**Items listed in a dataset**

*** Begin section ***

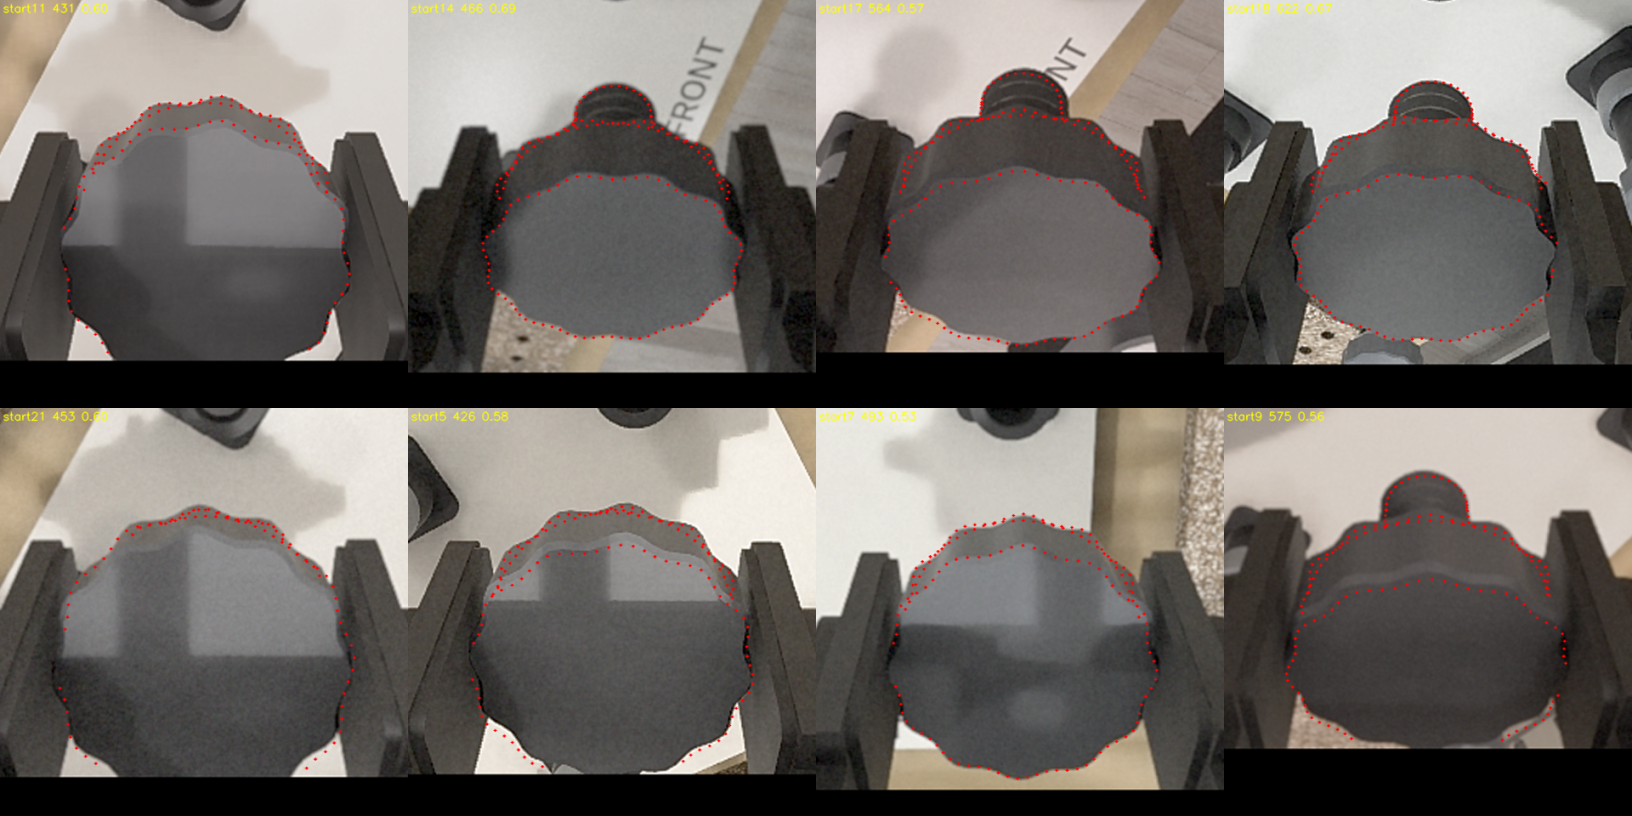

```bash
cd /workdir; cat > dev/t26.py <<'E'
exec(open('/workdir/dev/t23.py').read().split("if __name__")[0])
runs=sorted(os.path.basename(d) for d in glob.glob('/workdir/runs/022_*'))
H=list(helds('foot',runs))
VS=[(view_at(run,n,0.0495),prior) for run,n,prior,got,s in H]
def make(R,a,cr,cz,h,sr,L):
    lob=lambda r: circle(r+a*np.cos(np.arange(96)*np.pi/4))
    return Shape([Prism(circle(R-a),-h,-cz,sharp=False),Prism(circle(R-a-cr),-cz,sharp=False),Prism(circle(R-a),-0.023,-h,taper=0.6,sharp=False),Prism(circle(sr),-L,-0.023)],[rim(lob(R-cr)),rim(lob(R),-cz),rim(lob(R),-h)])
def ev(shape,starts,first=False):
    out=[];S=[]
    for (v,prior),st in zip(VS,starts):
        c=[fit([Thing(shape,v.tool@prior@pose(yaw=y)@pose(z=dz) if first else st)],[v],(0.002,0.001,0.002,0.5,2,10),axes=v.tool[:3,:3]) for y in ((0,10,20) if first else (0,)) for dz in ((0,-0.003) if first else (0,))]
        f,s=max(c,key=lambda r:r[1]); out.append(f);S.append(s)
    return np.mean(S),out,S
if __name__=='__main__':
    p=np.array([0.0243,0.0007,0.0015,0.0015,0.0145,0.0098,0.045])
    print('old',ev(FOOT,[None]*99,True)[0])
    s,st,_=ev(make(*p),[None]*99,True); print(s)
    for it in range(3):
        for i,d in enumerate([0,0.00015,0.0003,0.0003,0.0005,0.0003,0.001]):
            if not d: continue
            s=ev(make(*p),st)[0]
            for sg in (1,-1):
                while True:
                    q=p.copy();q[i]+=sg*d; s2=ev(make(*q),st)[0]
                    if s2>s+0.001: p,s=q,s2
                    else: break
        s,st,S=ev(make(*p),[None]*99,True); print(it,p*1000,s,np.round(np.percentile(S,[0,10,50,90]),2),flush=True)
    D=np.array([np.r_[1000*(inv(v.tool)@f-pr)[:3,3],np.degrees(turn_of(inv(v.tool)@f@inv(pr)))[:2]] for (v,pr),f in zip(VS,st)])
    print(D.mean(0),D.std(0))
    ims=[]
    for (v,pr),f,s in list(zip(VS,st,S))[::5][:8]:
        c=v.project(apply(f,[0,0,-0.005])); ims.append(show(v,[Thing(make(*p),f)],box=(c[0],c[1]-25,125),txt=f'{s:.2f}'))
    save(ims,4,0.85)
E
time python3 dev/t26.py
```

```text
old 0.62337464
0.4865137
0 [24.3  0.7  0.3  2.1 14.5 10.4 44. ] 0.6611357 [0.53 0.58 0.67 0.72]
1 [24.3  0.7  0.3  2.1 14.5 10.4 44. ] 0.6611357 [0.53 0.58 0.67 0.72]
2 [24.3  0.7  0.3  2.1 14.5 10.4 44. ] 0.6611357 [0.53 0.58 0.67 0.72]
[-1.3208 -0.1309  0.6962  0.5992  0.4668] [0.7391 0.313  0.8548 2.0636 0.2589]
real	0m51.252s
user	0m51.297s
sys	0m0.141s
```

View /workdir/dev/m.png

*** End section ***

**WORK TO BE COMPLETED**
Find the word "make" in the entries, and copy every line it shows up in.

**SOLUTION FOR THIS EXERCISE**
def make(R,a,cr,cz,h,sr,L):
    s,st,_=ev(make(*p),[None]*99,True); print(s)
            s=ev(make(*p),st)[0]
                    q=p.copy();q[i]+=sg*d; s2=ev(make(*q),st)[0]
        s,st,S=ev(make(*p),[None]*99,True); print(it,p*1000,s,np.round(np.percentile(S,[0,10,50,90]),2),flush=True)
        c=v.project(apply(f,[0,0,-0.005])); ims.append(show(v,[Thing(make(*p),f)],box=(c[0],c[1]-25,125),txt=f'{s:.2f}'))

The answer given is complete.